O cérebro pode melhorar depois de um AVC? Entenda a neuroplasticidade e 3 passos importantes no pós-AVC

COMPARTILHE:

Depois de um AVC, quando acontecem sequelas, é muito comum pensar: E agora… será que eu vou melhorar?

A resposta varia de pessoa para pessoa. Mas existe uma informação importante: o cérebro tem uma capacidade de se adaptar e reaprender depois de um AVC. Isso se chama neuroplasticidade.

Isso não é “mágica” e não acontece da noite para o dia. Significa que, com tratamento, reabilitação e tempo, muitas pessoas conseguem recuperar habilidades e ter mais autonomia no dia a dia.

O que é neuroplasticidade?

Imagine que o cérebro é como uma rede de caminhos.

Quando acontece um AVC, alguns “caminhos” podem ficar prejudicados. Com o cuidado certo, o cérebro pode criar ou fortalecer outros caminhos para ajudar a fazer certas tarefas novamente.

Esses novos caminhos costumam ser construídos com:

  • fisioterapia (movimentos e força)
  • fonoaudiologia (fala, comunicação e deglutição, quando precisa)
  • terapia ocupacional (atividades do dia a dia: banho, vestir, comer, rotina)
  • e outros acompanhamentos, conforme cada caso

3 passos importantes para o pós-AVC

1. Começar a reabilitação o quanto antes, quando o médico liberar

Em geral, começar a reabilitação cedo pode ajudar, porque o corpo e o cérebro estão em fase de adaptação.

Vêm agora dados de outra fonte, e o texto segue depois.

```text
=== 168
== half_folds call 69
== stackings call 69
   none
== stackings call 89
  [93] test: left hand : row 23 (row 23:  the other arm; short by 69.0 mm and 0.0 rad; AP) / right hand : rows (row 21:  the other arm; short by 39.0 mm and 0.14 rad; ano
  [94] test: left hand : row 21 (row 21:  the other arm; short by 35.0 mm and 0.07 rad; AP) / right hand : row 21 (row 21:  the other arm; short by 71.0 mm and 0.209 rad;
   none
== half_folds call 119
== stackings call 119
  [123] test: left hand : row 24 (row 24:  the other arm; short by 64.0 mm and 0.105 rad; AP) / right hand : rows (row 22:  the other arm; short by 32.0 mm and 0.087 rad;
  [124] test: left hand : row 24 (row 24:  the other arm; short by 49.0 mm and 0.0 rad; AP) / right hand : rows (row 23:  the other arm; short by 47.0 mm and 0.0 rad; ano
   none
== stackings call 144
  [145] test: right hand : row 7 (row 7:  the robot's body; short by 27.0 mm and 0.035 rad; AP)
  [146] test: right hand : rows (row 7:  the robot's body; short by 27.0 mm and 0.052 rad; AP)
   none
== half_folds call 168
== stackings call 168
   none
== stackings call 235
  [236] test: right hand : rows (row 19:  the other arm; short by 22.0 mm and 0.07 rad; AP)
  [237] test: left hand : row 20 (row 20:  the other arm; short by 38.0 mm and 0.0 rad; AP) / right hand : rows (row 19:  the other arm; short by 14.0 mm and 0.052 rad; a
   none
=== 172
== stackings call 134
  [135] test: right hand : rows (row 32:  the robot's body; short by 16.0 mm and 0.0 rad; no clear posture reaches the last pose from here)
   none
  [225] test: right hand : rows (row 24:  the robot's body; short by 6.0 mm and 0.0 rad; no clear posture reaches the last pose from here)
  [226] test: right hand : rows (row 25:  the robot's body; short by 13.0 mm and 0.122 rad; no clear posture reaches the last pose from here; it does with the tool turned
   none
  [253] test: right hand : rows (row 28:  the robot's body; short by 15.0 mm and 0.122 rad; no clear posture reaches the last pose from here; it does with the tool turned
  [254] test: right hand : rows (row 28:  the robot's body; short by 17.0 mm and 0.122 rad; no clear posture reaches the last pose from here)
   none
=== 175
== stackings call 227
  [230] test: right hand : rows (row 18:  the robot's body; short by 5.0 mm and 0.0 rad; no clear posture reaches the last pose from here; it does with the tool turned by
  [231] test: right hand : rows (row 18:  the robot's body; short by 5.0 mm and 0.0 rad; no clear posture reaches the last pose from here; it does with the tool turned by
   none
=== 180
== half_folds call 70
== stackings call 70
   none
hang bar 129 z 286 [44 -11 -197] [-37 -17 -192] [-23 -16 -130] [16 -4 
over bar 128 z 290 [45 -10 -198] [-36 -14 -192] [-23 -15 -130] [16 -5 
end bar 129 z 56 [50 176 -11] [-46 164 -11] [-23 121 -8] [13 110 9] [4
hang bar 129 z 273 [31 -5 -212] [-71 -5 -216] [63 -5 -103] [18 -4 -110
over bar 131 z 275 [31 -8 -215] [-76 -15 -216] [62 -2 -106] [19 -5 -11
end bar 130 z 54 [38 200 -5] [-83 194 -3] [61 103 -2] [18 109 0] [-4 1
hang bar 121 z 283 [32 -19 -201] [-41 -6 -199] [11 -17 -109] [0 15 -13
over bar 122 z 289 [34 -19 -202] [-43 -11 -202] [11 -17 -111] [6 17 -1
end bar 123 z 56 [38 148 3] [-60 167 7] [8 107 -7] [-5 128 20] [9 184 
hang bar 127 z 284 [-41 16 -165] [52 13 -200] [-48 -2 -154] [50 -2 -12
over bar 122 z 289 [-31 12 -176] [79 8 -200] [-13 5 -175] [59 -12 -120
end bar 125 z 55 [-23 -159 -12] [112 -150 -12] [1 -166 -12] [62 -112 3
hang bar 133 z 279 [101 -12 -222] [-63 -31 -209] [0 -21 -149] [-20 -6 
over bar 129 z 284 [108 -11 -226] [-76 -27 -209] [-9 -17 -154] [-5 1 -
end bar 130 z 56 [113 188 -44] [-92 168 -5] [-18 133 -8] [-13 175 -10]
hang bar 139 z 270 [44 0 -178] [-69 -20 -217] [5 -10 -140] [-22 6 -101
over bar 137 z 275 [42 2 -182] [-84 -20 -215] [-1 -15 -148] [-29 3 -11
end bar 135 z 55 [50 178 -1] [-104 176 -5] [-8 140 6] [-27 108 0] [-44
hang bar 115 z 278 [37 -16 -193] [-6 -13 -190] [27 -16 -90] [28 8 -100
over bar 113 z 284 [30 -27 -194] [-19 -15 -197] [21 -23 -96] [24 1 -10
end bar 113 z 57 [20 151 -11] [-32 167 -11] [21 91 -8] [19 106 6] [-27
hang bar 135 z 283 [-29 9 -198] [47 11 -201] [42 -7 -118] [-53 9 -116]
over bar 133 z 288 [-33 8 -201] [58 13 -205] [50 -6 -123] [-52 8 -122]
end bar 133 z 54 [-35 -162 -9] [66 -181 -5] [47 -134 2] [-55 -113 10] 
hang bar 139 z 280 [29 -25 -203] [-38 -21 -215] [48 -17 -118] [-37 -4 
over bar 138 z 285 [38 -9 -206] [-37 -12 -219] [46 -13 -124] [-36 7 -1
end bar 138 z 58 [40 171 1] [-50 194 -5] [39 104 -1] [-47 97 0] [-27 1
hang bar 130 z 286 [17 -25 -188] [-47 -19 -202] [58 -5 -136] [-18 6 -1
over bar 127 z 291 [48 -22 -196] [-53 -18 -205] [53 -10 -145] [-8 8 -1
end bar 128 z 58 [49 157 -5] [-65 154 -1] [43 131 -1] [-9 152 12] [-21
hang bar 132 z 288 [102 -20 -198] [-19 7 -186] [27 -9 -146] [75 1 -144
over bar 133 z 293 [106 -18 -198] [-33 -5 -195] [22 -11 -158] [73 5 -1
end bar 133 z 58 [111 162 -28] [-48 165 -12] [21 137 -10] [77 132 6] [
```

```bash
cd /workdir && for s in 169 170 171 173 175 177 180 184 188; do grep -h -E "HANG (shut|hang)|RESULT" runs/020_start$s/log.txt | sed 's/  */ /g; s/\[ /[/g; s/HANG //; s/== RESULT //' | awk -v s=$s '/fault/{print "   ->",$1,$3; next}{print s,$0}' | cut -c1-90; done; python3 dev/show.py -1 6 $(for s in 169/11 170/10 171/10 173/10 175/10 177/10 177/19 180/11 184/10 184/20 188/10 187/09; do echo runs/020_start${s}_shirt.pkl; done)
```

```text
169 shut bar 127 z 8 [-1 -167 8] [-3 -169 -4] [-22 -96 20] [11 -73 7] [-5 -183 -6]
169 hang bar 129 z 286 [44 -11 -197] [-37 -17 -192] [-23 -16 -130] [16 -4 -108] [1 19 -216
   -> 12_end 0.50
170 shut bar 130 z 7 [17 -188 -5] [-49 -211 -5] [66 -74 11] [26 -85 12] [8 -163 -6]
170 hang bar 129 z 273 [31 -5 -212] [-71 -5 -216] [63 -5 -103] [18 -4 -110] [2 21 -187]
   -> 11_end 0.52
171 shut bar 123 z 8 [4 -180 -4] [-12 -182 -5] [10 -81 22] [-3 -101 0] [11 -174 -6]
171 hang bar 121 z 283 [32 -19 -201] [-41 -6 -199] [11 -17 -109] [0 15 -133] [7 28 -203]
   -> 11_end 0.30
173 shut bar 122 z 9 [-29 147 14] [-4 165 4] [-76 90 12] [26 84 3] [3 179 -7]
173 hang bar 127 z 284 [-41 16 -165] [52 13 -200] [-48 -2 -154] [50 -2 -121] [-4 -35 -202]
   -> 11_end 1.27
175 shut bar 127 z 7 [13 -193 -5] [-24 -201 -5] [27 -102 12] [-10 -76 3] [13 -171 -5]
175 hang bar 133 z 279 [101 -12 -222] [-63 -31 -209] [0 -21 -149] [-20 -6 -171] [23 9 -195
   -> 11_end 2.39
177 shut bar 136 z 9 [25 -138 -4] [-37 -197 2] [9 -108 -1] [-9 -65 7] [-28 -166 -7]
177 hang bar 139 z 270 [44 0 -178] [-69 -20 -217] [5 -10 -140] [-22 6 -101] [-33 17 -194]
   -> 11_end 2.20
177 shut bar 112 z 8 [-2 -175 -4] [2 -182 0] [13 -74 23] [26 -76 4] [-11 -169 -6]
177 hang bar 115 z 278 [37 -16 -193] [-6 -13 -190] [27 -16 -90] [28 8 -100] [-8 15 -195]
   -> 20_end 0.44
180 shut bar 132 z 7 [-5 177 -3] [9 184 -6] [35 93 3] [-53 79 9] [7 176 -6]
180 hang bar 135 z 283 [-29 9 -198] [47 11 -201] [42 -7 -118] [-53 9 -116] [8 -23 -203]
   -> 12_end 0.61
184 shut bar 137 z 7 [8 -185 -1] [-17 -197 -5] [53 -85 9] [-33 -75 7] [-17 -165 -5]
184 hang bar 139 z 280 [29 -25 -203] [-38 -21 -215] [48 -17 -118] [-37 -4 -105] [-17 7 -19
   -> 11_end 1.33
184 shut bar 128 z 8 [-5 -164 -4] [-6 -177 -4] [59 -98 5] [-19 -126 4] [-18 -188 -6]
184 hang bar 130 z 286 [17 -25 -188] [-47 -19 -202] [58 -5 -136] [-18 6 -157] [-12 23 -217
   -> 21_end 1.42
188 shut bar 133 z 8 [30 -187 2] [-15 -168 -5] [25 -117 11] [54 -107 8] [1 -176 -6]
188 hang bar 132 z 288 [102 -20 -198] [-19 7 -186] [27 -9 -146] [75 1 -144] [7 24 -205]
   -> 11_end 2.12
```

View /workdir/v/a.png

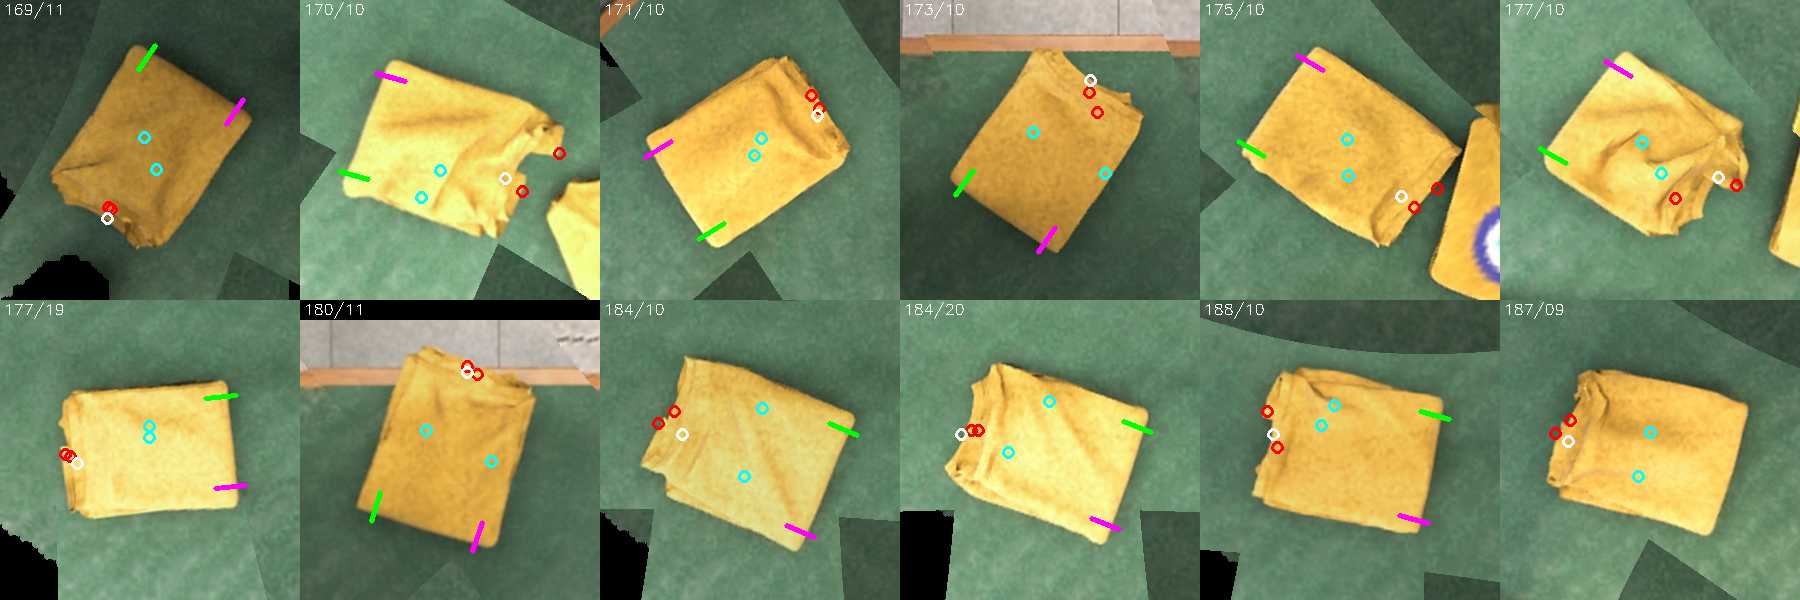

Mas atenção: isso não quer dizer que “se demorou, não adianta mais”. Muita gente também melhora com o tempo, o que muda é que cada pessoa tem seu ritmo, e o acompanhamento faz diferença.

2. Treinar com orientação

Na reabilitação, é normal repetir exercícios e tarefas. Isso acontece porque o cérebro aprende com prática.

O  mais  importante  é:  treinar  com  orientação,  no  seu  ritmo. Forçar demais pode dar dor, cansaço excessivo e frustração. Por isso, o acompanhamento profissional ajuda a ajustar o treino para o que é seguro e possível.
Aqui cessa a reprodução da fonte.